Diário de Notícias - 31 Mar 03

Qualquer guerra
João César das Neves 

Uma guerra é sempre estúpida. Uma guerra, qualquer guerra, é sempre sumamente estúpida. Não por causa das razões da guerra. Essas normalmente são sérias e ponderáveis. Uma guerra, mesmo justa ou necessária, é estúpida por si mesma. Ninguém vai para a guerra com más razões. Ninguém faz a guerra ligeiramente, por razões fúteis e superficiais. A guerra é uma coisa tão horrível, que ninguém entra nela por razões menores. Há pessoas fúteis e superficiais que encaram assim a guerra, mas essas não fazem a guerra. Quem a faz, faz sempre a sério. Por isso não vale a pena discutir as razões da guerra com quem a faz. Fazer isso é sempre muito estúpido. Discutir as razões da guerra é sempre, de algum modo, participar na guerra.

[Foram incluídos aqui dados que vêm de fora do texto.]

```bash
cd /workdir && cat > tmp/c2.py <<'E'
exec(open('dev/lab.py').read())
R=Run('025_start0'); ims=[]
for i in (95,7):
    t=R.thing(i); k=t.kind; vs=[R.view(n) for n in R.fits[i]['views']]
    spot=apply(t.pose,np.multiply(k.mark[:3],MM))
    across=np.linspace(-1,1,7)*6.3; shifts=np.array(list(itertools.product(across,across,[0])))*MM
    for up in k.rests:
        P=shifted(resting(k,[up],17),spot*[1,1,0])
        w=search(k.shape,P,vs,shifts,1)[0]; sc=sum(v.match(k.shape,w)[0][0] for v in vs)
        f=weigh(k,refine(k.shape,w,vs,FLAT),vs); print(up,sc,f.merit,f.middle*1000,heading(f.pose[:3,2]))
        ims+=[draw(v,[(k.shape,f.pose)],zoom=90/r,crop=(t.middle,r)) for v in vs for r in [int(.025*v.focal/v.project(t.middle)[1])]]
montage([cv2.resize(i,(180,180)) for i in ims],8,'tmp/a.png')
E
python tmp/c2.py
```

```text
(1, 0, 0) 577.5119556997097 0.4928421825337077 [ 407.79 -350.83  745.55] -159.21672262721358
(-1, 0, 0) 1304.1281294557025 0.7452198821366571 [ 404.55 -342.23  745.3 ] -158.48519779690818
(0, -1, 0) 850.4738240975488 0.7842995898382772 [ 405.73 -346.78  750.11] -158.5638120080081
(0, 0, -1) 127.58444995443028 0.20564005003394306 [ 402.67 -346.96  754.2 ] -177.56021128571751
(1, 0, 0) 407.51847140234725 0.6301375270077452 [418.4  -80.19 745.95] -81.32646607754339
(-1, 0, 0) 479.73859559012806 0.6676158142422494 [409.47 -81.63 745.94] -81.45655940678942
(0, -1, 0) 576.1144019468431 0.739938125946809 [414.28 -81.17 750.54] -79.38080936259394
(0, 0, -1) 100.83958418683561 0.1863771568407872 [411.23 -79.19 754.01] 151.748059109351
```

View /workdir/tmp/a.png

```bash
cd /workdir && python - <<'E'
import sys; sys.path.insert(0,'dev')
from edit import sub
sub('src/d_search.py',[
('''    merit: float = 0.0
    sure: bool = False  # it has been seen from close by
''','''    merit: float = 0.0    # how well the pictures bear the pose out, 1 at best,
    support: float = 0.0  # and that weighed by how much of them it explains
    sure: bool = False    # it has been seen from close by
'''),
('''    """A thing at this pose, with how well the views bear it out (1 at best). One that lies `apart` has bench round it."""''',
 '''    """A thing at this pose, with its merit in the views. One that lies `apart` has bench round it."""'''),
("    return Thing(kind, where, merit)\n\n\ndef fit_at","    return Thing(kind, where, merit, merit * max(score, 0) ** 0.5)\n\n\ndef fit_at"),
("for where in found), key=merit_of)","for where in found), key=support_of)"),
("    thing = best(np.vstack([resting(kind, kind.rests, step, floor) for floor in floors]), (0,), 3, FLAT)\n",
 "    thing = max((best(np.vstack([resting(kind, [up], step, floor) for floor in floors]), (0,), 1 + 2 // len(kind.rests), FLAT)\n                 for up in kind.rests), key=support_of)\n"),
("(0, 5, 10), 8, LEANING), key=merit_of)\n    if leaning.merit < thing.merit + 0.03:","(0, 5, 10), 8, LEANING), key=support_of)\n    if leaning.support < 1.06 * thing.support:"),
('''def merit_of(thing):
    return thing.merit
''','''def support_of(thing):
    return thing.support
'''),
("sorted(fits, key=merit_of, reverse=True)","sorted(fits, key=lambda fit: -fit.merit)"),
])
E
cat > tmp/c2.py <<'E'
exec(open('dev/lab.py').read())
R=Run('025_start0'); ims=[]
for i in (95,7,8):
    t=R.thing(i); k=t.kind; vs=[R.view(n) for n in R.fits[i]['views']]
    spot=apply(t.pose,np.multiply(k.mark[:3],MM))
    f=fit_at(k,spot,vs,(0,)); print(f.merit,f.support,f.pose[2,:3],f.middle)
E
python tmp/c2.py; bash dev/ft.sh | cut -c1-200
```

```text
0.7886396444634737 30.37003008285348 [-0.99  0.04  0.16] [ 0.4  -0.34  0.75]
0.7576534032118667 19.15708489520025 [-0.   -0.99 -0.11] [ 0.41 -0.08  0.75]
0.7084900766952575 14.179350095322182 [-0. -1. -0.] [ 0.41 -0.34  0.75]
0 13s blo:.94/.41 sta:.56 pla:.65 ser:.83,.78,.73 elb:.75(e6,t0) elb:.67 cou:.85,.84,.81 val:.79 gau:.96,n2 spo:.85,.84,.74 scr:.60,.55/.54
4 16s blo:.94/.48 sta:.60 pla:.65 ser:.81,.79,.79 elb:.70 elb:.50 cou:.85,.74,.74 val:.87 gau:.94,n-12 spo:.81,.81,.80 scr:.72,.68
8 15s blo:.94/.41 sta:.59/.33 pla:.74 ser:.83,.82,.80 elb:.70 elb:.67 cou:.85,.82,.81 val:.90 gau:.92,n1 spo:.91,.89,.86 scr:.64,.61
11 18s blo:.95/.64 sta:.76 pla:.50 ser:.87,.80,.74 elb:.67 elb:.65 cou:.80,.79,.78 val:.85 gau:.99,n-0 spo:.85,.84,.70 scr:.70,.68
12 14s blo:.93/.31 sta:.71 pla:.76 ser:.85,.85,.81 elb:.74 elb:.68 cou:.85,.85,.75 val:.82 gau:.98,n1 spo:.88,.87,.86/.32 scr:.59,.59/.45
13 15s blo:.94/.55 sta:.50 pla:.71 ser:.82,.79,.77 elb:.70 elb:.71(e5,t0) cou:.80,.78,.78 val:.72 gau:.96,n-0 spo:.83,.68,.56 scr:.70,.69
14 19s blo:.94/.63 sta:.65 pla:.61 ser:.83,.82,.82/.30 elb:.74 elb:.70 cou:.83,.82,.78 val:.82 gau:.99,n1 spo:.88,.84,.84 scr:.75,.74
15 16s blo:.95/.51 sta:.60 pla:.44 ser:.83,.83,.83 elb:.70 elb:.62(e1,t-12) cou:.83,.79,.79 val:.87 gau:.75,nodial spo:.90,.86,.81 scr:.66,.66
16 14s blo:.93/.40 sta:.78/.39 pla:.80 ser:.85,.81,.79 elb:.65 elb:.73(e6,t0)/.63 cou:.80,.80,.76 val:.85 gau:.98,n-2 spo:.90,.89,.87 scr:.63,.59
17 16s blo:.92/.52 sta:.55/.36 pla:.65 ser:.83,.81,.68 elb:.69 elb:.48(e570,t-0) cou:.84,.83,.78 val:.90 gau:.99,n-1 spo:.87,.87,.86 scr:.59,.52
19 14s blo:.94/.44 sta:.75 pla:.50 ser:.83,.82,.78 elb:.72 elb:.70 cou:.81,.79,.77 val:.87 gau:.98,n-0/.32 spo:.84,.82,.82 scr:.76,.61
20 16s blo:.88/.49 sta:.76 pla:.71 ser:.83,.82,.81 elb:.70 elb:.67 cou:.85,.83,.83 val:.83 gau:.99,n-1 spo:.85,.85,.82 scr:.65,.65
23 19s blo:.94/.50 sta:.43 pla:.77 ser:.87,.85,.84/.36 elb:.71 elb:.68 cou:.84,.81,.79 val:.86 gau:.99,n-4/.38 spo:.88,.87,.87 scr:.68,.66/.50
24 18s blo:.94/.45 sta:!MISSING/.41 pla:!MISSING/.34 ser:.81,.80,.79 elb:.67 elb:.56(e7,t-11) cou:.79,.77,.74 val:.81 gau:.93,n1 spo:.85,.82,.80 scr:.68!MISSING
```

A razão por que a guerra é estúpida não tem nada a ver com as suas razões. A razão da estupidez da guerra tem a ver com a sua própria natureza. Tem a ver com o facto de uma pessoa humana valer mais que todo o Universo. Tem a ver com o facto de uma pessoa, por pequenina e humilde que seja, valer mais que tudo o resto. Por isso, tirar uma vida é sempre uma supina estupidez. E na guerra, quaisquer que sejam as razões, a vida torna-se sempre secundária, dispensável, barata. Mais barata que as razões da guerra. É isto que é muito estúpido.

Infelizmente, é sempre difícil dizer isto a quem está envolvido na guerra, porque esses só vêem as suas razões. Nem sequer conseguem ver o esmagador valor e dignidade da vida, muito superior a essas boas razões. Não conseguem ver o valor da vida senão como parte das suas razões. Mas numa guerra, em qualquer guerra, o que está em causa antes de mais não são as suas razões, sempre sérias e profundas. Numa guerra o que está em causa é mesmo o valor supremo e a dignidade inultrapassável da vida humana. Esse valor que é pisado pela guerra.

É por isso que numa guerra, em qualquer guerra, a Pessoa de quem mais se fala é Deus. Porque Deus é neste mundo o garante supremo do valor e dignidade da vida humana. Do valor que o mundo tantas vezes despreza. Da dignidade que a guerra estupidamente despreza. Perante a guerra, só Deus pode eliminar a estupidez e restaurar a dignidade dos que a vivem. E sobretudo dos que nela morrem.

Perante uma guerra, perante o estúpido desprezo da dignidade da pessoa na guerra, só há uma coisa digna a fazer: rezar. Por isso, neste momento no Iraque, EUA, Inglaterra, Israel, Congo e muitos locais da guerra, milhões de pessoas, civis e militares, levantam os braços ao Céu, pedindo a Deus que os proteja, a si e aos seus, da guerra. Por isso neste momento por todo o mundo, milhões de pessoas levantam os braços ao Céu, pedindo a Deus que proteja desconhecidos longínquos da guerra. Na guerra a única Pessoa com que não é estúpido falar é com Deus.

Até os líderes da guerra falam com Deus. Falam de Deus nas suas boas razões. O Presidente George Bush, na mensagem à nação das 22 e 15 de 19 de Março, em que anunciou as razões da guerra, disse: «Que Deus abençoe a América e todos os que a defendem.» O Presidente Saddam Hussein, no seu discurso à nação das 11 horas de 24 de Março, em que reagiu às razões da guerra, disse: «Continuaremos o nosso pacto com Deus e Ele é nossa testemunha, confiamos nele para humilhar o arrogante agressor.» Mas ver Deus como defensor das boas razões da guerra é uma enorme estupidez. Porque Ele é quem mais ama a vida humana.